Connie Lakes

As I mentioned, I started a brand-new school in first grade. We had moved to the town not that long before the start of school and while I knew a lot of business owners (my parents ran a hobby shop downtown) and the librarians (because they rock), I did not know a lot of people my own age. My mother would help this later by being a leader of my Brownie troop, but I started first grade being the new girl.

Mrs. Lakes was my first-grade teacher. She was young, newly married and working to finish her teaching master’s degree. She had kind eyes and long straight brown hair. I was instantly in love with her and wished if I had an older sister, it would be exactly like her.

Part of finishing her degree needed a student to conduct testing with or something. I honestly have no idea what we did or how long it took or what. All I knew was 1) I was important to be selected because this meant my favorite teacher liked me and 2) she and her husband took me to dinner as a thank you. We were not a family used to going to restaurants. I am sure we did, but I cannot picture the four of us out to dinner. Even when company came, it was always a big meal in the dining room; birthdays were the same way. When we finished, Bill and Connie took me to the mall (45 minutes away) to Morrison’s Cafeteria and they said, pick whatever you want. There was so much food! They let me have my own tray! I could pick ANY DESSERT I WANTED and didn’t have to finish all my food to eat it. It was amazing. I felt like such an adult.
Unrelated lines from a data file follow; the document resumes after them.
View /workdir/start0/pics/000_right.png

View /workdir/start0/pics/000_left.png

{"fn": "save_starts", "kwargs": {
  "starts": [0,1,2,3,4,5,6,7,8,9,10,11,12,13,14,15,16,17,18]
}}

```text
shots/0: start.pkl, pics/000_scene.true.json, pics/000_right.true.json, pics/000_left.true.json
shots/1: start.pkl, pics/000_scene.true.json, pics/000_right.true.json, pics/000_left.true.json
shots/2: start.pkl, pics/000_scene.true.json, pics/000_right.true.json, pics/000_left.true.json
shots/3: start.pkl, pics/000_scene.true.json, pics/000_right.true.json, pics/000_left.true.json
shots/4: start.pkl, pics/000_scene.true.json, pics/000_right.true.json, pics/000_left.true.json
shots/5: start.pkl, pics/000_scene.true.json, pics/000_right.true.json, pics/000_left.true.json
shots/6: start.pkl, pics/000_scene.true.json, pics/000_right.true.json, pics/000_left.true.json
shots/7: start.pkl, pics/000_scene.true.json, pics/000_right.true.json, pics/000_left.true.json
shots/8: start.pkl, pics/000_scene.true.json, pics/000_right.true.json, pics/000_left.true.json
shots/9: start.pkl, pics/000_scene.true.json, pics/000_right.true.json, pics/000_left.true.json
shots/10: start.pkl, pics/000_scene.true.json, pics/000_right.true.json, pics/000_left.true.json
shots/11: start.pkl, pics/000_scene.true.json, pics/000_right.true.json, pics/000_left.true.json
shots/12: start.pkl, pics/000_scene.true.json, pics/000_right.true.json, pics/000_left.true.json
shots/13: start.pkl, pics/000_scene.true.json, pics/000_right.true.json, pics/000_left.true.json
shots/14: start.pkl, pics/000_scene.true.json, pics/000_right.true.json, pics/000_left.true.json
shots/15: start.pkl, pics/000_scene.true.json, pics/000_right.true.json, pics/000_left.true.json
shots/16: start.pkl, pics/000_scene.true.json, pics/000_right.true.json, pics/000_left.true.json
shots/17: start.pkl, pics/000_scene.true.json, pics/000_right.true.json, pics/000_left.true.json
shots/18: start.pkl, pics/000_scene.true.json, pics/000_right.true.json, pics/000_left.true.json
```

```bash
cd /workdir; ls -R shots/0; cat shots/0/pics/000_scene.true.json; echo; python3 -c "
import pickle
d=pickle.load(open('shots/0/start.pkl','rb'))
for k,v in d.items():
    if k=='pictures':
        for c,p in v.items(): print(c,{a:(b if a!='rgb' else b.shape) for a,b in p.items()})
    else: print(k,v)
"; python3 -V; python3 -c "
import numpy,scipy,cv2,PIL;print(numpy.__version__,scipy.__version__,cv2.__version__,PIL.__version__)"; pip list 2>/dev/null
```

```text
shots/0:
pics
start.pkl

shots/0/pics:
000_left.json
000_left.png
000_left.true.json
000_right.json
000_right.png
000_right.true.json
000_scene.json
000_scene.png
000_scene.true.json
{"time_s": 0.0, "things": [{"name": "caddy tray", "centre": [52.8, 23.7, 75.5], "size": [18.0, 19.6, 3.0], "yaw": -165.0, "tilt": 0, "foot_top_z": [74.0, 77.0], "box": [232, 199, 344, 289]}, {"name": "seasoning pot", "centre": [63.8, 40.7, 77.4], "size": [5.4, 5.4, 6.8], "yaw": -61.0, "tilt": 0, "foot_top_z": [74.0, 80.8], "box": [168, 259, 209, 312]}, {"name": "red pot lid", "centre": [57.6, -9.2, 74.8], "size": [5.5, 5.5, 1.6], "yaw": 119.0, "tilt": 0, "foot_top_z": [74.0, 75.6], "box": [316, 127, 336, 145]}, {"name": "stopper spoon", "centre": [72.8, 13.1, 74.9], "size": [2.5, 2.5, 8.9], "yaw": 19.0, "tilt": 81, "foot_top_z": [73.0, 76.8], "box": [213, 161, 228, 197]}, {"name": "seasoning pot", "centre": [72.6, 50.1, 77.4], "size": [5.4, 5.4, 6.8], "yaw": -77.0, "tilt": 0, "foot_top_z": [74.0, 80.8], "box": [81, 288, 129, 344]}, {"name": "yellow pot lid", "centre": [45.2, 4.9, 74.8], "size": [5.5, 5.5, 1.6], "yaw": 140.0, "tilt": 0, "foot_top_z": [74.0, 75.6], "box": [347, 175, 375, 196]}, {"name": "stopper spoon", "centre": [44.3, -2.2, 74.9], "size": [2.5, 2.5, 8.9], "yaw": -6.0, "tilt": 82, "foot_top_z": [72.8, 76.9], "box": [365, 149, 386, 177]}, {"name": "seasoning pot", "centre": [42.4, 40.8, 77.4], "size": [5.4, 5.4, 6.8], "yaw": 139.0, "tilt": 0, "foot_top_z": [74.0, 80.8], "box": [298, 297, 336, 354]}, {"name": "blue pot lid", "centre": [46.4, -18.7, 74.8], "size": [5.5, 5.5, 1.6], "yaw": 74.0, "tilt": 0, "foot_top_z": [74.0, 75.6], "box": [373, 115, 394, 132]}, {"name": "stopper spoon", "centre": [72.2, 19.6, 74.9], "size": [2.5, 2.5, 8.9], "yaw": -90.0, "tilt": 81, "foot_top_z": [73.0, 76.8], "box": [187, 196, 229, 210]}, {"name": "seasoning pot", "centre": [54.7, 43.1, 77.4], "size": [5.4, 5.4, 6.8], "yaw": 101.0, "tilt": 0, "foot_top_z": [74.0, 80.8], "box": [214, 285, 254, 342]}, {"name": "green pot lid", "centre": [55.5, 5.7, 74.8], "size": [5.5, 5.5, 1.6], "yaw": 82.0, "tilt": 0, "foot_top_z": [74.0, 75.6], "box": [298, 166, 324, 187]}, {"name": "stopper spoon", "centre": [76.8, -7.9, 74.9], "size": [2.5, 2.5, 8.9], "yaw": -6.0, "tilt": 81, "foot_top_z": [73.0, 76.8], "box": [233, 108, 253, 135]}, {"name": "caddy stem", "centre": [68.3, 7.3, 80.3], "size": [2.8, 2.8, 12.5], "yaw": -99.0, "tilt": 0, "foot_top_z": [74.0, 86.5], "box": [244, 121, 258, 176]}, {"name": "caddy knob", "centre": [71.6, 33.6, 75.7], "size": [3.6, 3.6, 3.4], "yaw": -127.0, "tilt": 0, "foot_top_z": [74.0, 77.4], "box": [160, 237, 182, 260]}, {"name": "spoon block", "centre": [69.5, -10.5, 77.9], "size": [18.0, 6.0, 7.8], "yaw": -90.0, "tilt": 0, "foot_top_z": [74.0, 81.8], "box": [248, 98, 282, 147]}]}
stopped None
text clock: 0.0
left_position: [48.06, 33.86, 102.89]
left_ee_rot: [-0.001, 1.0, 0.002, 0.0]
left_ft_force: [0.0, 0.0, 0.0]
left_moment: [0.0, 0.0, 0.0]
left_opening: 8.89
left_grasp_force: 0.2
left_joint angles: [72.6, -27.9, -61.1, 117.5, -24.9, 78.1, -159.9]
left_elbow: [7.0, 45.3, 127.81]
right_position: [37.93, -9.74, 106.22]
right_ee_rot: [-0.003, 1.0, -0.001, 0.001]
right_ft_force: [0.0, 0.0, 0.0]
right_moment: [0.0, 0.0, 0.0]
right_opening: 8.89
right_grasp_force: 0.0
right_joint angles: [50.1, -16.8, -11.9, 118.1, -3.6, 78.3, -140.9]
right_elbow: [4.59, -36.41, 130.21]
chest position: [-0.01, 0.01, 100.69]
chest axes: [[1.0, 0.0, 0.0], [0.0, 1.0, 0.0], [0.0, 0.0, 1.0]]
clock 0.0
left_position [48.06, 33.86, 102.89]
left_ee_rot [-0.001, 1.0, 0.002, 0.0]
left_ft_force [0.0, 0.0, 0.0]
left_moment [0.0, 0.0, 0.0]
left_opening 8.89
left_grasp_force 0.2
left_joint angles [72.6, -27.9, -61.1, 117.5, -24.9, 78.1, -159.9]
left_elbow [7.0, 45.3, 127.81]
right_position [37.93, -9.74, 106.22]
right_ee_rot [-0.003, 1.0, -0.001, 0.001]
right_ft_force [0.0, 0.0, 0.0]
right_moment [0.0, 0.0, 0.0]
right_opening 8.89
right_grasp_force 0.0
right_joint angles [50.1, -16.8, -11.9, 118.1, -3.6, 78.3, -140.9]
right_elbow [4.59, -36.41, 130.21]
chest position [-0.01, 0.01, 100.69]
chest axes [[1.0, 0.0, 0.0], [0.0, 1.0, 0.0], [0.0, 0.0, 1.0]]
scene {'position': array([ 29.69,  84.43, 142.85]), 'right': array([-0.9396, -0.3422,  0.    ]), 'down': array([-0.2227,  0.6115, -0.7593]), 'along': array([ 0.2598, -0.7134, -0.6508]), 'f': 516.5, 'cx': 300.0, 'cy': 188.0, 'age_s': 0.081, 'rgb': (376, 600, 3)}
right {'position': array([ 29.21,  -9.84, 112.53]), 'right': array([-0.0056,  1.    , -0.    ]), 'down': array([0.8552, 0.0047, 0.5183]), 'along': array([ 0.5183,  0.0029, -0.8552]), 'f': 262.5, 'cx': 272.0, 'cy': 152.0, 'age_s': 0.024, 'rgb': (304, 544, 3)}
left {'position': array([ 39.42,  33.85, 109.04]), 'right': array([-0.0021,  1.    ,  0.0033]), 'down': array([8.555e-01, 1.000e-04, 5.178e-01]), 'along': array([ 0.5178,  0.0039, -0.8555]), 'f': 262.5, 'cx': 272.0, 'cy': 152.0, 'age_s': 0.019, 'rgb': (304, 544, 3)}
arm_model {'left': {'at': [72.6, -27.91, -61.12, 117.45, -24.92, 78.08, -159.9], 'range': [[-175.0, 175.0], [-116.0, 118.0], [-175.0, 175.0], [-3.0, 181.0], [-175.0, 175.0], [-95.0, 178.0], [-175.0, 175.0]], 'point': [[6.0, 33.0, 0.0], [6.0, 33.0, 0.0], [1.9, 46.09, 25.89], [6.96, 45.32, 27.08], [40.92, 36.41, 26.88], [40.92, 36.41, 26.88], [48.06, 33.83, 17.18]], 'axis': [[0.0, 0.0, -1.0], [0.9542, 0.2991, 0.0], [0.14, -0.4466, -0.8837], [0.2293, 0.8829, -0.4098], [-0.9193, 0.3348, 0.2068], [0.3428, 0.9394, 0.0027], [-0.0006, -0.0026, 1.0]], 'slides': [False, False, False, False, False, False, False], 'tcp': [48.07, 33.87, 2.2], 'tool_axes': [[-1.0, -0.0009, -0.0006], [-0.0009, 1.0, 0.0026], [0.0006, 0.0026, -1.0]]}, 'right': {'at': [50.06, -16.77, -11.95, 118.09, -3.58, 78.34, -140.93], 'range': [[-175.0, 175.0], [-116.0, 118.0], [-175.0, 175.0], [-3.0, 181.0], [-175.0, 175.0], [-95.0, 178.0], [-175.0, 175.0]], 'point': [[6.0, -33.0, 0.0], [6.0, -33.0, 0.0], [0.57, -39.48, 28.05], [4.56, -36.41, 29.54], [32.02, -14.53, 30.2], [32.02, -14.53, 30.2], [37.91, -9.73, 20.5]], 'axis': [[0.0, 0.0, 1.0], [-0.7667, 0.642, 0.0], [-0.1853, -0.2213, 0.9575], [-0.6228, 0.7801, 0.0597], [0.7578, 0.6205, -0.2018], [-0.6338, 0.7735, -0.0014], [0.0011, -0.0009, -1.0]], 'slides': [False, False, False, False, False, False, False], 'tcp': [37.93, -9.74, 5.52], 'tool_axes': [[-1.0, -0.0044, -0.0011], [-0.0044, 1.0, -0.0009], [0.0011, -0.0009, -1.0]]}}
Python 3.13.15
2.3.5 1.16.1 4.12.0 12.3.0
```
Connie is big on Christmas ornaments. I have never seen her house at Christmas, but she has given me one as a wedding gift with the date on it and one for my brother’s passing. Her mother died the week of my mother’s funeral. She sent a lovely card and note. Telling me that she had always looked up to my mom and was so glad she had her as a scout leader. The tone of the note and the special place my mother had in her life sounded a lot like how I feel about Connie.

We have snail-mailed in the last few years during the pandemic. Talking about getting together and catching up. She lives four houses down from my mother-in-law but still we have not been able to make it work. I do hope it is a summer thing. I would love to pick her brain more about my mother as her scout leader.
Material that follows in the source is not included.